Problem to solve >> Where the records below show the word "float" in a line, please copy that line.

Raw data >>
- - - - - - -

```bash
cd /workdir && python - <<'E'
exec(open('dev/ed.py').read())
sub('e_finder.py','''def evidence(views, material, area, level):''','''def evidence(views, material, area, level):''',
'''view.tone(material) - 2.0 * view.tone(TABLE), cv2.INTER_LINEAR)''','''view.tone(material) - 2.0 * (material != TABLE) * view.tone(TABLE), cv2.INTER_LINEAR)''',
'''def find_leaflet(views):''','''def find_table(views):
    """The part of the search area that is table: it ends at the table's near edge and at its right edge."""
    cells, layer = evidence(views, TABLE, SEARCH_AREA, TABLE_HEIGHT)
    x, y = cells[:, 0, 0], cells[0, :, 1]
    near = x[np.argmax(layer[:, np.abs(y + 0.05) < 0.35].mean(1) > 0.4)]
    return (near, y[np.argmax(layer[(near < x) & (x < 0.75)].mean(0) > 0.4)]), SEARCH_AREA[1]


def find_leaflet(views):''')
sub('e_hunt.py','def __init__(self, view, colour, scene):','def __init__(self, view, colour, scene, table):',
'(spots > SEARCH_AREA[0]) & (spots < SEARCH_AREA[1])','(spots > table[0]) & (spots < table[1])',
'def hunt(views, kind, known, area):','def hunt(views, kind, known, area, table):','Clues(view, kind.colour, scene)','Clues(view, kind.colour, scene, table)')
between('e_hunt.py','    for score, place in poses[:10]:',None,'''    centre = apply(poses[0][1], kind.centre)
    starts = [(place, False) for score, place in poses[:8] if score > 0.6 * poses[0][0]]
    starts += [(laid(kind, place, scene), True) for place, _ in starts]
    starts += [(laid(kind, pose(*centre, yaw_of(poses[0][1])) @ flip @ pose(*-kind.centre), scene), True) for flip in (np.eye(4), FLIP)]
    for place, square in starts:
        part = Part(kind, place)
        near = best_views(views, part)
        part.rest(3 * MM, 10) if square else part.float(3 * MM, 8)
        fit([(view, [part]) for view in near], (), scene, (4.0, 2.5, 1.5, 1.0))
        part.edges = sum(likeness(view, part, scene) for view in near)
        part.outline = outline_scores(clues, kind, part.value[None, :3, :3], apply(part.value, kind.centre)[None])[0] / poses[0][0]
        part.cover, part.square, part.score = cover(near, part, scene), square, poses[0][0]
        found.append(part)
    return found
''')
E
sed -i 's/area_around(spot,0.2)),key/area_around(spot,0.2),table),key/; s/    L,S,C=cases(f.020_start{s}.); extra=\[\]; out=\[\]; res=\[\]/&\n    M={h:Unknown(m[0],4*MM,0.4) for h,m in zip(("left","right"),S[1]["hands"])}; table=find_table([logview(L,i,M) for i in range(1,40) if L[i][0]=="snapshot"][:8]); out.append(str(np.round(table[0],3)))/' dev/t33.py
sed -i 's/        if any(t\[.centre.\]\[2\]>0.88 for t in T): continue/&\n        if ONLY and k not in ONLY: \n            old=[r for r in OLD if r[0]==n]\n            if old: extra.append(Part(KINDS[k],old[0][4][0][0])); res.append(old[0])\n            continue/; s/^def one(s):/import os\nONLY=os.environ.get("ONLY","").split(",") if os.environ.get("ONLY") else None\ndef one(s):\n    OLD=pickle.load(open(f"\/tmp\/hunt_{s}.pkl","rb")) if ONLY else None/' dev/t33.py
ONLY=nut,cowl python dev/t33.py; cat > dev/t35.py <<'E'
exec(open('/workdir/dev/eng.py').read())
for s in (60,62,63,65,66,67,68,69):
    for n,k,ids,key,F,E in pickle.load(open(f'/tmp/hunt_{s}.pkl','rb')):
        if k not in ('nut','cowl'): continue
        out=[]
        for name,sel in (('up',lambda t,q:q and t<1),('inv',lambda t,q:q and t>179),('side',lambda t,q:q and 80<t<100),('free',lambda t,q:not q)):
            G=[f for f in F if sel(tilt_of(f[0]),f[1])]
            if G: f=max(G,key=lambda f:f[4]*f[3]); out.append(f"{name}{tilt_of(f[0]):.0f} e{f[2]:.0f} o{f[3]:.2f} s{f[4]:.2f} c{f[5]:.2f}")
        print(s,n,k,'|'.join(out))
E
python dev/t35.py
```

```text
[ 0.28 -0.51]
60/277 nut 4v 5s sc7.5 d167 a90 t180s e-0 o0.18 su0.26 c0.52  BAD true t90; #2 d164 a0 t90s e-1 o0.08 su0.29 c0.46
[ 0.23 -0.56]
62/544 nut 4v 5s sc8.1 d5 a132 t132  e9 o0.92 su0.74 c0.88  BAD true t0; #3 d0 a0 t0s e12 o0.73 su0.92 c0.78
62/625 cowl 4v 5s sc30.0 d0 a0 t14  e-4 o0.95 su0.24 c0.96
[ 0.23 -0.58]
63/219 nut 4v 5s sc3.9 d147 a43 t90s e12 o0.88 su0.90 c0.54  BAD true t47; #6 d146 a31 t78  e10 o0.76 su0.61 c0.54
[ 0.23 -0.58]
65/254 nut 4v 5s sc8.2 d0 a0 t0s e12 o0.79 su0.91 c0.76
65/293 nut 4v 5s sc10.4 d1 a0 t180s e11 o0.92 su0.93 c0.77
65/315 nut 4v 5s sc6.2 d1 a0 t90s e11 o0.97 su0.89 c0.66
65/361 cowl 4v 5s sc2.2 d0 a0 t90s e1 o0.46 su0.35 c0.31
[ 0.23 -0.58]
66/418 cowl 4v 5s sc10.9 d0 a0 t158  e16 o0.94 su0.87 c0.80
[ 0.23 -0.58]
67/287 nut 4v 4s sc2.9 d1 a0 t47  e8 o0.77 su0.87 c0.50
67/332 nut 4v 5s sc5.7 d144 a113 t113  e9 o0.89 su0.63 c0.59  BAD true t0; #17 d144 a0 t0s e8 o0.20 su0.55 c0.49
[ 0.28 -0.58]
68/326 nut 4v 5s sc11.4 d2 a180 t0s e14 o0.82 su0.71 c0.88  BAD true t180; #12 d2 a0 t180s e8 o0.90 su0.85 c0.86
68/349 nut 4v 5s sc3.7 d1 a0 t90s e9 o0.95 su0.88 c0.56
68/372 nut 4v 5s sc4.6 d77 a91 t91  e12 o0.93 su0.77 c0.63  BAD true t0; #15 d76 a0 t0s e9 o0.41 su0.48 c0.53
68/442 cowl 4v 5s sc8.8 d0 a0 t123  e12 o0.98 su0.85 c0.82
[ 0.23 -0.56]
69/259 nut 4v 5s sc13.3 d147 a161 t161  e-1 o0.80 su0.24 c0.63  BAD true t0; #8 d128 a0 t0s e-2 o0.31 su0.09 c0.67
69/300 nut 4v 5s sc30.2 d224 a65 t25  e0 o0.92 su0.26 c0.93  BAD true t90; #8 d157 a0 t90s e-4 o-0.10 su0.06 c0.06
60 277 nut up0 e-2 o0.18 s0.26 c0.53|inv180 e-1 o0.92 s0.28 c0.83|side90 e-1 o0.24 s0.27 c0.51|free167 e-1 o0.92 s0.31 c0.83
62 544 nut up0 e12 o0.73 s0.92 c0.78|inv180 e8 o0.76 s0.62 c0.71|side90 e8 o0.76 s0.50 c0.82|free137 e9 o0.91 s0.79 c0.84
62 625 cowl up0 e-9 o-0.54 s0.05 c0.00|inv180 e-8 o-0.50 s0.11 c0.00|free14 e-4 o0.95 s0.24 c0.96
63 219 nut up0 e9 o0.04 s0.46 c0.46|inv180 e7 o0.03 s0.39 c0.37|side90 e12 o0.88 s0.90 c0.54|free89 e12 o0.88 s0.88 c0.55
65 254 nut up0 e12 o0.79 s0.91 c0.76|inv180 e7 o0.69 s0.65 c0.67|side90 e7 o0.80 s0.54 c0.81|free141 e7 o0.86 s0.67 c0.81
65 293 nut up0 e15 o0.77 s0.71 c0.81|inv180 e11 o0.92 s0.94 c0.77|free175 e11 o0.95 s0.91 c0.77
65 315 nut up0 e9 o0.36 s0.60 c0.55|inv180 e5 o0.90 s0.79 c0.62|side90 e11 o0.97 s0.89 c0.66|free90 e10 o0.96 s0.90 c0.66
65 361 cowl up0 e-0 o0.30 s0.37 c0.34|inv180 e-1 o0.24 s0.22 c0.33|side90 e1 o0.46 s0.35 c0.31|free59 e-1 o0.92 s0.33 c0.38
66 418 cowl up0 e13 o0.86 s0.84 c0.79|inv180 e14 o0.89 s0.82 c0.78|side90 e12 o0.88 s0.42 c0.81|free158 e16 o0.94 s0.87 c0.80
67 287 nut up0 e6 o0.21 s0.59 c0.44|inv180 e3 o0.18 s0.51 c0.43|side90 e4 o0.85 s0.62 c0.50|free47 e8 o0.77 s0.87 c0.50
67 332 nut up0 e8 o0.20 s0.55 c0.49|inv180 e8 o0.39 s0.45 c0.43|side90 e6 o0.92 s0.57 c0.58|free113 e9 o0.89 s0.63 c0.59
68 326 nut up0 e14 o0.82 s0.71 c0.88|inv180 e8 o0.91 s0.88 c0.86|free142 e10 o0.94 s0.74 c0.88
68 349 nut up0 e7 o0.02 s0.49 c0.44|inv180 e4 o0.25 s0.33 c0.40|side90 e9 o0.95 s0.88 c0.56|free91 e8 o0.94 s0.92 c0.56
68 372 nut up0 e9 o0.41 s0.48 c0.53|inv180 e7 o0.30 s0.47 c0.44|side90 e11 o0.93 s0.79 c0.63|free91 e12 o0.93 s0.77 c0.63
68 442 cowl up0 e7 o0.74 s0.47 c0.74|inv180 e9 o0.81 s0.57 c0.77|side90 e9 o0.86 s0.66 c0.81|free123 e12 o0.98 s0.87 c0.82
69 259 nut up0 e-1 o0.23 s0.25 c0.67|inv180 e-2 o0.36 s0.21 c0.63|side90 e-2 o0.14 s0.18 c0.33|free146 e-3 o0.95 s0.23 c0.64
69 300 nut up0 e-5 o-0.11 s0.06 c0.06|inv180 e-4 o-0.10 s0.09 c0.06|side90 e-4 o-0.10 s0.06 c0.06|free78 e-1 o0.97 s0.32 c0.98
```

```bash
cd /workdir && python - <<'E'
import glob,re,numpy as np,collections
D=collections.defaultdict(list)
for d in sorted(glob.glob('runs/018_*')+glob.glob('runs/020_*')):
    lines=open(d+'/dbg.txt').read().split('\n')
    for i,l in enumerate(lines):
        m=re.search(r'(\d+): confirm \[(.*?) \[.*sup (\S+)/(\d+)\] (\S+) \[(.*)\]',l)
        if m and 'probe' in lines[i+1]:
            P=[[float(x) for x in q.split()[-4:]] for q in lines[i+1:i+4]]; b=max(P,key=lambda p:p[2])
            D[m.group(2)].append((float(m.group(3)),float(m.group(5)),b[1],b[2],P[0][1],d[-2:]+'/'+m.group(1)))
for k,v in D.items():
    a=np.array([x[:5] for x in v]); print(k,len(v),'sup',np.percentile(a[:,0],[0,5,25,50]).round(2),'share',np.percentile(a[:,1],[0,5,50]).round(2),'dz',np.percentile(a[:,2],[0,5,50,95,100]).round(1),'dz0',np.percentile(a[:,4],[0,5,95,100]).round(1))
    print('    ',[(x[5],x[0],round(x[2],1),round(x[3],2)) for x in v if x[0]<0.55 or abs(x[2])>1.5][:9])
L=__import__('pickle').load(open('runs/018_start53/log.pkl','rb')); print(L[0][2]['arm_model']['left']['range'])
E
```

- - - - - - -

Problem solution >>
        part.rest(3 * MM, 10) if square else part.float(3 * MM, 8)
            P=[[float(x) for x in q.split()[-4:]] for q in lines[i+1:i+4]]; b=max(P,key=lambda p:p[2])
            D[m.group(2)].append((float(m.group(3)),float(m.group(5)),b[1],b[2],P[0][1],d[-2:]+'/'+m.group(1)))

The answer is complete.